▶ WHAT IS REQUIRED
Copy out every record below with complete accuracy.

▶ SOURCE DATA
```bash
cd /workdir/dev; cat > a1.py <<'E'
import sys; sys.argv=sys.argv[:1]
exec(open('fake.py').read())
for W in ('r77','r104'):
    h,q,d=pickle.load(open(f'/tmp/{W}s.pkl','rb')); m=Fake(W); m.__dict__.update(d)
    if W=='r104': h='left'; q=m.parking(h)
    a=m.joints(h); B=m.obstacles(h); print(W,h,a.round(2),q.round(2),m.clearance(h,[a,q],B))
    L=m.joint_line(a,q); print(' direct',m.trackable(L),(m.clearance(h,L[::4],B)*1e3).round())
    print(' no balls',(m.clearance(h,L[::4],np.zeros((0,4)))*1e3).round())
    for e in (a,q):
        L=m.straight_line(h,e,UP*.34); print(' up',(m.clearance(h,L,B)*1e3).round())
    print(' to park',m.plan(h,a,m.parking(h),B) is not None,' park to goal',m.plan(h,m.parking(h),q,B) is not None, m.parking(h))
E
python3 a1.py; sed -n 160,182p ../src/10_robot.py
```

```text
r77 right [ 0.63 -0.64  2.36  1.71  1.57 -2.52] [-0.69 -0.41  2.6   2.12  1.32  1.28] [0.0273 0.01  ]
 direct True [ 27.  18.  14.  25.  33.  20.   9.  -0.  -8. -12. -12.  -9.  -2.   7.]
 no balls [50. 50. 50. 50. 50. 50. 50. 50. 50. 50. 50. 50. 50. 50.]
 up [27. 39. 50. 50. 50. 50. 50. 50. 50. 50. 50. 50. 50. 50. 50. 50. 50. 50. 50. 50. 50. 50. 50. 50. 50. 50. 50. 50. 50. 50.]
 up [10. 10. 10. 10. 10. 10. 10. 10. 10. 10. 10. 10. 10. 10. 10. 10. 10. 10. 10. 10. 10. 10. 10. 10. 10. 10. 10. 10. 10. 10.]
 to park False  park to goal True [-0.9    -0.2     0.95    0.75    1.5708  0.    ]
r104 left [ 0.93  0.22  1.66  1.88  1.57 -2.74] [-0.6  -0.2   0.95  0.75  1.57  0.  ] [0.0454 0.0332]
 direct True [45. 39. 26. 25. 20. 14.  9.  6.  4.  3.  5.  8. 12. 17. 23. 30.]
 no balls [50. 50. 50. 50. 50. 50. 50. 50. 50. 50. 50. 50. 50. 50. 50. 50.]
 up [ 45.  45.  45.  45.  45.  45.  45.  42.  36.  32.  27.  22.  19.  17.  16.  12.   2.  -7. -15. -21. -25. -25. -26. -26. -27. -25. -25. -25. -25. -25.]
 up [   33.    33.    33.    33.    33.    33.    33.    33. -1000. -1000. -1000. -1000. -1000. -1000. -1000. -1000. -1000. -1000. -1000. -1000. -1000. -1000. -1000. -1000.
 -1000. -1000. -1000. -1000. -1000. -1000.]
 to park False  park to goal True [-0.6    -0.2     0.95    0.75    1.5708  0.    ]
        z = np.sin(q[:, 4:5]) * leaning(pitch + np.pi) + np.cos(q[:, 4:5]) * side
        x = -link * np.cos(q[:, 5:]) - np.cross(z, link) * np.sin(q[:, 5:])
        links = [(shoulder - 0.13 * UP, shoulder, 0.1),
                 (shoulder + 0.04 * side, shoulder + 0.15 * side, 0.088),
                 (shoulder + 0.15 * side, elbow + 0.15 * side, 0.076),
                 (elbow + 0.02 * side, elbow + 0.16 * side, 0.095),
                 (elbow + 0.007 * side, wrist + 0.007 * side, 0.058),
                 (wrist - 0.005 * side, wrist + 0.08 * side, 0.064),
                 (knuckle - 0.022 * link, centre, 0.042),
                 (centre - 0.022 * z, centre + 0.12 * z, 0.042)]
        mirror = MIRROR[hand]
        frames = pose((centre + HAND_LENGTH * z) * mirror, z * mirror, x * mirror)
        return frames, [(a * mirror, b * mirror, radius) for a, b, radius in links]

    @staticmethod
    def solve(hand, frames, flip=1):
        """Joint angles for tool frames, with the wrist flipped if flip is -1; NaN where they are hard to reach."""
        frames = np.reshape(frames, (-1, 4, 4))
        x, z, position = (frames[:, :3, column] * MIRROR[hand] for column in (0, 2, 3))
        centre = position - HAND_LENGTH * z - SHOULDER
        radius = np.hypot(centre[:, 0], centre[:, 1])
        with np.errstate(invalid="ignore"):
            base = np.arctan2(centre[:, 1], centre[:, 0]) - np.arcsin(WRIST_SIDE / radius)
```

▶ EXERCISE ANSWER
```bash
cd /workdir/dev; cat > a1.py <<'E'
import sys; sys.argv=sys.argv[:1]
exec(open('fake.py').read())
for W in ('r77','r104'):
    h,q,d=pickle.load(open(f'/tmp/{W}s.pkl','rb')); m=Fake(W); m.__dict__.update(d)
    if W=='r104': h='left'; q=m.parking(h)
    a=m.joints(h); B=m.obstacles(h); print(W,h,a.round(2),q.round(2),m.clearance(h,[a,q],B))
    L=m.joint_line(a,q); print(' direct',m.trackable(L),(m.clearance(h,L[::4],B)*1e3).round())
    print(' no balls',(m.clearance(h,L[::4],np.zeros((0,4)))*1e3).round())
    for e in (a,q):
        L=m.straight_line(h,e,UP*.34); print(' up',(m.clearance(h,L,B)*1e3).round())
    print(' to park',m.plan(h,a,m.parking(h),B) is not None,' park to goal',m.plan(h,m.parking(h),q,B) is not None, m.parking(h))
E
python3 a1.py; sed -n 160,182p ../src/10_robot.py
```

```text
r77 right [ 0.63 -0.64  2.36  1.71  1.57 -2.52] [-0.69 -0.41  2.6   2.12  1.32  1.28] [0.0273 0.01  ]
 direct True [ 27.  18.  14.  25.  33.  20.   9.  -0.  -8. -12. -12.  -9.  -2.   7.]
 no balls [50. 50. 50. 50. 50. 50. 50. 50. 50. 50. 50. 50. 50. 50.]
 up [27. 39. 50. 50. 50. 50. 50. 50. 50. 50. 50. 50. 50. 50. 50. 50. 50. 50. 50. 50. 50. 50. 50. 50. 50. 50. 50. 50. 50. 50.]
 up [10. 10. 10. 10. 10. 10. 10. 10. 10. 10. 10. 10. 10. 10. 10. 10. 10. 10. 10. 10. 10. 10. 10. 10. 10. 10. 10. 10. 10. 10.]
 to park False  park to goal True [-0.9    -0.2     0.95    0.75    1.5708  0.    ]
r104 left [ 0.93  0.22  1.66  1.88  1.57 -2.74] [-0.6  -0.2   0.95  0.75  1.57  0.  ] [0.0454 0.0332]
 direct True [45. 39. 26. 25. 20. 14.  9.  6.  4.  3.  5.  8. 12. 17. 23. 30.]
 no balls [50. 50. 50. 50. 50. 50. 50. 50. 50. 50. 50. 50. 50. 50. 50. 50.]
 up [ 45.  45.  45.  45.  45.  45.  45.  42.  36.  32.  27.  22.  19.  17.  16.  12.   2.  -7. -15. -21. -25. -25. -26. -26. -27. -25. -25. -25. -25. -25.]
 up [   33.    33.    33.    33.    33.    33.    33.    33. -1000. -1000. -1000. -1000. -1000. -1000. -1000. -1000. -1000. -1000. -1000. -1000. -1000. -1000. -1000. -1000.
 -1000. -1000. -1000. -1000. -1000. -1000.]
 to park False  park to goal True [-0.6    -0.2     0.95    0.75    1.5708  0.    ]
        z = np.sin(q[:, 4:5]) * leaning(pitch + np.pi) + np.cos(q[:, 4:5]) * side
        x = -link * np.cos(q[:, 5:]) - np.cross(z, link) * np.sin(q[:, 5:])
        links = [(shoulder - 0.13 * UP, shoulder, 0.1),
                 (shoulder + 0.04 * side, shoulder + 0.15 * side, 0.088),
                 (shoulder + 0.15 * side, elbow + 0.15 * side, 0.076),
                 (elbow + 0.02 * side, elbow + 0.16 * side, 0.095),
                 (elbow + 0.007 * side, wrist + 0.007 * side, 0.058),
                 (wrist - 0.005 * side, wrist + 0.08 * side, 0.064),
                 (knuckle - 0.022 * link, centre, 0.042),
                 (centre - 0.022 * z, centre + 0.12 * z, 0.042)]
        mirror = MIRROR[hand]
        frames = pose((centre + HAND_LENGTH * z) * mirror, z * mirror, x * mirror)
        return frames, [(a * mirror, b * mirror, radius) for a, b, radius in links]

    @staticmethod
    def solve(hand, frames, flip=1):
        """Joint angles for tool frames, with the wrist flipped if flip is -1; NaN where they are hard to reach."""
        frames = np.reshape(frames, (-1, 4, 4))
        x, z, position = (frames[:, :3, column] * MIRROR[hand] for column in (0, 2, 3))
        centre = position - HAND_LENGTH * z - SHOULDER
        radius = np.hypot(centre[:, 0], centre[:, 1])
        with np.errstate(invalid="ignore"):
            base = np.arctan2(centre[:, 1], centre[:, 0]) - np.arcsin(WRIST_SIDE / radius)
```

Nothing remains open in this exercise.